Candyman (1992) : Horor Ikonik Legenda Urban Komunitas Kulit Hitam

candyman horor ikonik legenda urban kulit hitam
TriStar Pictures

They will say that I have shed the innocent blood. What’s blood for, if not for shedding?

Film Candyman (2020) yang dijadwalkan tayang bulan Juni nanti, merupakan sekuel langsung dari film orisinalnya dengan judul yang sama. Sebelumnya, karakter horor ikonik Candyman mungkin merupakan salah satu yang kurang populer di telinga penggemar film horor masa kini.

Diadaptasi dari cerita pendek The Forbidden dalam bagian novel Books of Blood karya Clive Barker dengan mengangkat tema legenda urban berdasarkan ruang lingkup kelas sosial dalam sejarah perbudakan terhadap komunitas Kulit Hitam di Amerika.

Karakter Candyman sendiri yang diperankan dengan prima oleh Tony Todd, digambarkan unik, sebagai pria Kulit Hitam dengan jubah hitam panjang, berlengankan sebuah pengait logam runcing, serta berisikan sekawanan lebah ganas.

Sejak film perdananya diluncurkan pada tahun 1992, maka tiga tahun kemudian dibuatkan sekuelnya dengan sub-judul Farewell to the Flesh dilanjutan dengan Day of the Dead di tahun 1999.

Di bulan Juni nanti, sebuah sekuel langsung dari film pertamanya dengan memakai judul yang sama dan diproduseri oleh Jordan Peele, bakal tayang yang fokus terhadap karakter Anthony McCoy dewasa.

Baca juga: Us (2019) : Horor Blaxploitation dan Doppelgänger 

Film Candyman mengisahkan Helen Lyle (Virginia Madsen), seorang sosiolog yang sedang mengadakan tesis berupa penelitian terhadap legenda urban Candyman di kota Chicago.

Menurut legenda, Candyman akan muncul dan membunuh orang yang memanggil namanya sebanyak lima kali sambil menghadap ke sebuah cermin. Maka, kematian seorang wanita di sebuah apartemen kelas bawah pun kerap dihubungkan dengan munculnya sosok Candyman.

review film candyman
TriStar Pictures

Penelitian Helen pun menyimpulkan bahwa sebanyak 25 pembunuhan di apartemen yang terkenal dengan sarang kriminal tersebut, semakin menguatkan kisah legenda horor tersebut.

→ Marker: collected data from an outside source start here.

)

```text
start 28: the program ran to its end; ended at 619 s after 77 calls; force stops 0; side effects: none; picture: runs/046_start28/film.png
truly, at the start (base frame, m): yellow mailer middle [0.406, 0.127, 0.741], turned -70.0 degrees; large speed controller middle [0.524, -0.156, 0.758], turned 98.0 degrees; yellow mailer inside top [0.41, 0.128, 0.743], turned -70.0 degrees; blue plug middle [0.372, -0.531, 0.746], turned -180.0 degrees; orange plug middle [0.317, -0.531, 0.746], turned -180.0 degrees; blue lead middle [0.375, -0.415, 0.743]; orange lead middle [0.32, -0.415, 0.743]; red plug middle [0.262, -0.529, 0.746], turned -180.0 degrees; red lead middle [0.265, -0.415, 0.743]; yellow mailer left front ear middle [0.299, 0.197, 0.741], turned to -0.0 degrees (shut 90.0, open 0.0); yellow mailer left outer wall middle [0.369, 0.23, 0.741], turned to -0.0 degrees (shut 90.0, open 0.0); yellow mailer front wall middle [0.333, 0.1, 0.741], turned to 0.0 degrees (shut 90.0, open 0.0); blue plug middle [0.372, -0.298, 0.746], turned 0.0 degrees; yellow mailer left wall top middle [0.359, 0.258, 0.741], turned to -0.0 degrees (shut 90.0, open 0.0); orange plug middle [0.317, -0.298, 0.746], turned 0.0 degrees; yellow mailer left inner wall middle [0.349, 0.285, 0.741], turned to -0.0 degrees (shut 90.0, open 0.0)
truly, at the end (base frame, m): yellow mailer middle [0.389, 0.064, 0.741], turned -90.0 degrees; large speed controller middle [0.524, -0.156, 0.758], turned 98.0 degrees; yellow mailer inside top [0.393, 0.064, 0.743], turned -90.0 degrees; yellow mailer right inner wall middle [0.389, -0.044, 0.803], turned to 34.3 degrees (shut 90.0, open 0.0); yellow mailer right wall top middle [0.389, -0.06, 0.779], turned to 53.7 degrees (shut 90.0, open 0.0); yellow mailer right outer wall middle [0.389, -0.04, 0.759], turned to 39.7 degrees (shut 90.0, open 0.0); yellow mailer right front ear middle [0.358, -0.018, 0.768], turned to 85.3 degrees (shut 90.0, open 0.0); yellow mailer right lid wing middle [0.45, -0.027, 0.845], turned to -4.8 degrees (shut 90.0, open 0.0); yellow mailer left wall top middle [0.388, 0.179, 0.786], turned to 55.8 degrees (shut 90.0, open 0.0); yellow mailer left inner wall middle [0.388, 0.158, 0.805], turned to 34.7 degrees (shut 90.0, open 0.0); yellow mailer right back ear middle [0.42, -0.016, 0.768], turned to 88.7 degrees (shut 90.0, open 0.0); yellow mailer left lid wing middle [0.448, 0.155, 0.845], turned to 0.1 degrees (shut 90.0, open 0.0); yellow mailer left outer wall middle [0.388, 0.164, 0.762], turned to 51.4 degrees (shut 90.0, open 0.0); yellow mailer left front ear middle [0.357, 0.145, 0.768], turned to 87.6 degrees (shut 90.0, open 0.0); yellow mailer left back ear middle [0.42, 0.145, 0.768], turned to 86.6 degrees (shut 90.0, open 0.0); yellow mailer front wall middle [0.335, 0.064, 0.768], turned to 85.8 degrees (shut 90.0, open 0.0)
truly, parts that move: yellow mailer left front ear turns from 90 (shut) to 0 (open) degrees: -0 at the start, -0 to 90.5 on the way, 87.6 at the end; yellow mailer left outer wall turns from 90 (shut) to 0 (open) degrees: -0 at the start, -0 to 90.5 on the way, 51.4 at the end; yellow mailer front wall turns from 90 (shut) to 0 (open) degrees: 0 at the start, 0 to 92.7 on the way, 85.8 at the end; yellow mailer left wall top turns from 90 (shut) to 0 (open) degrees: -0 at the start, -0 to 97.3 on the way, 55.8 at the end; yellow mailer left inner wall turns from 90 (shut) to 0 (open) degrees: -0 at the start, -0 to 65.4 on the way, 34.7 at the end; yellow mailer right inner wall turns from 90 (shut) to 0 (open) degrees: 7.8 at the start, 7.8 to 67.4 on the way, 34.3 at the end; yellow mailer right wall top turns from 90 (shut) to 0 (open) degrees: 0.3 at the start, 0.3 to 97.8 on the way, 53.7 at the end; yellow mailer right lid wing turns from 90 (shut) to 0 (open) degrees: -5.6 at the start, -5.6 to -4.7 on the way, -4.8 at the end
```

Namun Helen yang skeptis, bersama rekannya yakni Bernadette (Kasi Lemmons) malah menantang hal itu dengan memanggil nama Candyman. Sedangkan berdasarkan informasi dari seorang profesor, terungkap asal-usul legenda Candyman.

Sejak saat itu, sejumlah peristiwa misterius sekaligus mengerikan pun terjadi pada diri Helen terkait pembunuhan dan fitnah yang melibatkan sosok Candyman (Tony Todd) yang akhirnya muncul dengan sebuah tujuan.

Film Candyman boleh dibilang sebagai horor Blaxploitation dengan karakter antagonis Kulit Hitam yang disegani diantara sekian banyak tokoh lain dalam dunia horor. Narasi brilian dari Clive Barker tersebut, kemudian disempurnakan oleh sineas Bernard Rose.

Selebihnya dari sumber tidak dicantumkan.